On the Thrill of Not Catching Sheep

Message from Walker: “Intellectual Takeout depends on donors like you to bring my work and the work of my stellar colleagues to the public. I love writing about art, culture, rural life, literature, and philosophy for ITO. If you value that kind of content too, please consider making a donation today. Together, we can help spread time-tested traditional ideals.”


I have introduced some feral sheep to the countryside around my property.

Not on purpose, mind you.

One bright morning a few weeks ago, I was buckling my toddler into her car seat so we could go to church, when she observed that the sheep were on the wrong side of the fence. Twenty minutes of sheep chasing – my tie flapping about my shoulders, my brown dress shoes skidding across slick grass – and the result was that I stood breathless on the road, watching the hindquarters of three sheep recede into the distance. They turned off the road and climbed the hill before disappearing into the green depths of the woods to embrace their new life of freedom.

Watching helplessly, I didn’t realize right away that this was a dose of reality I needed.

Let me explain. Livestock, I have learned, rarely do what they’re supposed to do. Around the same time as the sheep fiasco, for instance, we had a calf born who insisted on trying to nurse from his mother’s neck wrinkles while ignoring her actual udder.

This kind of thing can leave the homesteader frustrated, shaking his fist at the rear ends of a flock of sheep or trying to force a calf’s head down toward a cow’s udder to do what should be perfectly natural to him. But – my frustration notwithstanding – I maintain that it’s a good thing that livestock often misbehave, particularly in the mechanized technological age we live in, an age that has all but convinced us that we’ve made nature into our slave.

When a flock of sheep pulls a Houdini or a dog won’t stop barking or a calf struggles to nurse, it reminds us of our limitations and the bewildering intractability of the natural world. It places us firmly in touch with a world that resists our efforts to control it, a world that always exists on the verge of slipping from our fingers. We encounter in a visceral manner something other. Something that is always a little inscrutable. Something that, because it is alive, cannot be fully quantified nor predicted.

This world – and, emphatically, it is the real world, more real the frictionless environment of pixels we spend so much time in – is a little like a sheep that will live peacefully and predictably inside a pen for months on end, never betraying its secret, all the while silently waiting for the right moment to throw off its shackles and break out into the hinterlands.

This unpredictability, this irrepressibility of real life can annoy us – or it can thrill us.

I assumed I would never see my sheep again. But about a week and a half later, they appeared in the field across from my house. I called an acquaintance with a sheep dog, and he showed up with his son and his Australian Shepherd in tow. When the sheep wandered into my neighbor’s yard, he got involved too.
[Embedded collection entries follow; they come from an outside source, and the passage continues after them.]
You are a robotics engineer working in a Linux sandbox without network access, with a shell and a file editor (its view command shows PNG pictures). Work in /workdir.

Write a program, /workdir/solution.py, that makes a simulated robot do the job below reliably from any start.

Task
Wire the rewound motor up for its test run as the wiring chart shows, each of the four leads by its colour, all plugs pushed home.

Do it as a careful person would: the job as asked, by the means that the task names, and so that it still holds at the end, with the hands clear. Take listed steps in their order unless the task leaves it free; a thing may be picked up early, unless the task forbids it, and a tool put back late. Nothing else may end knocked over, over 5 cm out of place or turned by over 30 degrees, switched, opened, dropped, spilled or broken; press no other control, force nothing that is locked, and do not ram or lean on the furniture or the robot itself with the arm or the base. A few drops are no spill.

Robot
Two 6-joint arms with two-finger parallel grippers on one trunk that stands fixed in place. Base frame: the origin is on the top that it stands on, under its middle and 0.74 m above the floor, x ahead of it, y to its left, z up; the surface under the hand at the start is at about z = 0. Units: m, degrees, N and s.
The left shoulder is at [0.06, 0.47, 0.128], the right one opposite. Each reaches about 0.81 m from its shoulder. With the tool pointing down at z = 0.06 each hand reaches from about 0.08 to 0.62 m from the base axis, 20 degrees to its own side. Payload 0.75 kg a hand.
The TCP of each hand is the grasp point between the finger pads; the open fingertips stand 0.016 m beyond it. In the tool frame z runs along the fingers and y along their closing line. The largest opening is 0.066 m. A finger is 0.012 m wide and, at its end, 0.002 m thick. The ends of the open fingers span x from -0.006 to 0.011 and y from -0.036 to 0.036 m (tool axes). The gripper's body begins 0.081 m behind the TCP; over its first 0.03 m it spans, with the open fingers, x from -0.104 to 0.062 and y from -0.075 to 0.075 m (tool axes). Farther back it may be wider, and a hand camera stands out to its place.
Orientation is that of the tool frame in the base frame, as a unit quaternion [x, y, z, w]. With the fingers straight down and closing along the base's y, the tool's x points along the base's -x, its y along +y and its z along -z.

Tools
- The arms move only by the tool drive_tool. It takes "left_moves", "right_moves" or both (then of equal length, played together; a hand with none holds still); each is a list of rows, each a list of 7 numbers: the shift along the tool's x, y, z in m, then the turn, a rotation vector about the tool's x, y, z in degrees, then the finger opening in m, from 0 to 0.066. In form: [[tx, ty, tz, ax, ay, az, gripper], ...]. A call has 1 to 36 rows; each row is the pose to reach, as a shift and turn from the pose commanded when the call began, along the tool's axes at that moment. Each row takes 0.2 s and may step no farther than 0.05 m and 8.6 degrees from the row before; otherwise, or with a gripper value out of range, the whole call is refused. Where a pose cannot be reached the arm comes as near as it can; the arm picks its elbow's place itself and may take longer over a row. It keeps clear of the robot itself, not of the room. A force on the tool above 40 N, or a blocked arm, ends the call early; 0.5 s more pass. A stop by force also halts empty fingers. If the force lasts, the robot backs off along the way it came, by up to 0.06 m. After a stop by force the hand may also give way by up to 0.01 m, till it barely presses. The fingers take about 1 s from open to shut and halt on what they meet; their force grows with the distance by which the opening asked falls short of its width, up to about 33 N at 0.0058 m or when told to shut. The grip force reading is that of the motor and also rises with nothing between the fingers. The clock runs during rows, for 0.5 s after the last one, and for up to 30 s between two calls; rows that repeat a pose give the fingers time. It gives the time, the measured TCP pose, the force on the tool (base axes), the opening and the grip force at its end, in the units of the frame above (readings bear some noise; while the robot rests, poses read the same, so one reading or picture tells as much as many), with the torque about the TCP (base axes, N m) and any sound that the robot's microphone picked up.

We were like four desperados, chasing a treasure convoy through hill and valley. The man with the sheep dog was the expert gunslinger; his son was the rough and ready youth (the “Kid” as he’d be called in a John Wayne movie); my neighbor, an old retired dairy and beef farmer, was the grisly man of experience; and I was the … narrator, I guess.

After several failed attempts, we managed to encircle our quarry completely with a moveable mesh fence, and, inch by inch, drove them toward the trailer, utilizing all the cunning and training of the sheep dog and her master. I stood on a hilltop as the chill wind blew the scent of the marsh from the bottomlands below, taking it all in: the expanse of the valley, marbled green and gray and brown, the gray swales of cloud over the distant hills like the bellies of whales, and my pants and shoes soaked from crossing the swamp.

It beat sitting in my office all day, that’s for sure.

“She has them now,” I thought, looking down the hill as the sheep dog slowly moved the sheep toward the trailer. A few more feet and they would be in, and the boy would slam the door shut. Man, dog, boy, and sheep all stood still, tensed and ready.

But the sheep had one more trick up their sleeves. And by “trick” I mean the subtle art of bolting like maniacs.

The stillness fractured into chaos, sheep this way, dog that way, the man bellowing and staggering. The sheep broke and somersaulted through the temporary fence lines like it was paper mâché, disappearing into the tree line behind us.

There was no hope of catching them now.

Given our failure and the waste of three hours of our days, why, then, did we all grin at each other? Why did we feel so alive? Why did we feel like comrades in arms? All I can say is that, somehow, it was not a waste after all.

They’re still out there, of course. A trio of Shetland sheep, now battle-hardened, their war for independence won, surveying with steely gaze the domain they’ve claimed – which is to say, the whole of the county – or maybe, the world.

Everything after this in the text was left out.